Между «скальпель» и «гемостаз» – щель. Микроскопическая, но бездонная. Туда проваливался доктор Артемьев. Не в сон, нет. В щель, где гуляли слова. Запах йода и крови сливался в горле в комок, который требовал извержения – не рвотой, а строфой.
Он срывал окровавленную перчатку (левую, правая еще стерильна, держит зажим) тыльной стороной запястья. На желтом пластике, рядом с бурым пятном – шариковая ручка. Дешевая, синяя. Ею он тыкал в резину, как в пергамент. Слова выскакивали коряво, как спазмы:
...аорта пульсирует ритмом забытым...
...шов на рассвете – шрам на ладони вселенной...
Ассистентка, Марина, знала ритуал. Молча протягивала стерильный марлевый квадрат. Не для раны – для строф. Артемьев, не отрывая взгляда от поля боя (где жизнь висела на нити лигатуры), набрасывал слова на белизну. Буквы расплывались, впитывая сукровицу и антисептик. Получались гибриды – медицинский отчет и крик души в агонии.
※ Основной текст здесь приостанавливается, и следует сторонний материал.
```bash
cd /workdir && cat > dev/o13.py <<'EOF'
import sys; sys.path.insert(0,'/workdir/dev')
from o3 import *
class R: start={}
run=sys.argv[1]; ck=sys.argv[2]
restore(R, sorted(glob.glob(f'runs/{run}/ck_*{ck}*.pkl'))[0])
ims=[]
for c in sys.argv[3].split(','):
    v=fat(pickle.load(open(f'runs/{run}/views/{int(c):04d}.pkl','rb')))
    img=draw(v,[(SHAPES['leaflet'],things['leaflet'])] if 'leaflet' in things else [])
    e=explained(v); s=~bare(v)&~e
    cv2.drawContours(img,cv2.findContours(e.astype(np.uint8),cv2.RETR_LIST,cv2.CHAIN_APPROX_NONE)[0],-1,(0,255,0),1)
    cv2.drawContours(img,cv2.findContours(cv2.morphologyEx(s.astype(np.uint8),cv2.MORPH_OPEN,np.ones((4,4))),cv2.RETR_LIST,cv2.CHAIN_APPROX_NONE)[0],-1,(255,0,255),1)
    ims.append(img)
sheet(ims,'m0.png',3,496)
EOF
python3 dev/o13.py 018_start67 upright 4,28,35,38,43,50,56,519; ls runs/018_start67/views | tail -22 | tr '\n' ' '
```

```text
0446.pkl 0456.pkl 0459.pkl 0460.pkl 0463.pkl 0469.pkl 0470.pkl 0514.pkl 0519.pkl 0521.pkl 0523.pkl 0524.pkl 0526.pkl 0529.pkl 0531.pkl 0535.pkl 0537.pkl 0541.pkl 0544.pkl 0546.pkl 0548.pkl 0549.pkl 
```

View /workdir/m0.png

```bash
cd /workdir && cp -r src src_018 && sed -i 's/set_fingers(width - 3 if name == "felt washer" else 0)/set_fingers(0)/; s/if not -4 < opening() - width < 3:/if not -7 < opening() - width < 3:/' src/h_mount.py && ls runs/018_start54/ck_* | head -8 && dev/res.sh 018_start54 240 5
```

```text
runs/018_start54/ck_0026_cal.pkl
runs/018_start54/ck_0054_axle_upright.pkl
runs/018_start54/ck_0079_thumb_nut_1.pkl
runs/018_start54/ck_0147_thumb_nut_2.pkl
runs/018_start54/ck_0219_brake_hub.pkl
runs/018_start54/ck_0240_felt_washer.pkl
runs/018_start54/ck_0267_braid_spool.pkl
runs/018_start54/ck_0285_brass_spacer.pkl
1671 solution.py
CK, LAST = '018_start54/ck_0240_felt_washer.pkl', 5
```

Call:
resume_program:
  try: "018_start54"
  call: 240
Он не писал о смерти. Он писал из нее. Каждый разрез был началом строки. Каждый шов – точкой, запятой, тире. Рифмы находил в биении мониторов: «фибрилляция» – «медитация»; «сепсис» – «эклипсис». Слова рождались из шороха инструментов в лотке, из шипения коагулятора, выжигающего не ткань, а банальность.
Однажды, во время сложнейшей резекции аневризмы, когда время спрессовалось в алмазную пыль, а кровь, несмотря на все усилия, упрямо сочилась, Артемьев замер. Не в панике. В озарении. Он увидел не сосуды и мышцы, а текст. Жизнь, распахнутая настежь, как книга с кровавыми страницами. Его рука (все еще в стерильной перчатке) непроизвольно сжалась в воздухе, выводя невидимые знаки.
– Доктор? Давление падает... – голос Марины, как укол адреналина.
Он вернулся. Мгновенно. Скальпель затанцевал с новой яростью. Но строфа уже жила. Она пульсировала в его висках, совпадая с ритмом сердца пациента под его пальцами:
...разрезаю не плоть – разрываю конверт...
...пишу ответ смертью на вызов рассвета...
...чернила – алая тайна, что бьет из прорыва...
...шью тишину нитью, что снова – живая...
Операция закончилась. Пациент выжил, пока – вопросительный знак. Артемьев стоял у раковины, смывая с рук не только кровь, но и остатки транса. Марлевый квадрат со стихами Марина уже аккуратно перенесла в его старую тетрадь в подсобке. Тетрадь пахла формалином и надеждой.
Он знал: его стихи никогда не выйдут в толстых журналах. Они были написаны на материалах, впитывающих смерть, рождены в промежутках между последним вздохом и первым криком новой борьбы. Это были не поэзии. Это были хирургические сонеты, зашифрованные отчеты о схватках на краю пропасти. Где каждая метафора была выстрадана, каждая рифма – оплачена чьей-то аритмией, а бессмертие измерялось не тиражами, а пульсом на мониторе за дверью реанимации.
Его чернила были уникальны. Они всегда пахли антисептиком и отчаянной, хрупкой, немыслимой жизнью.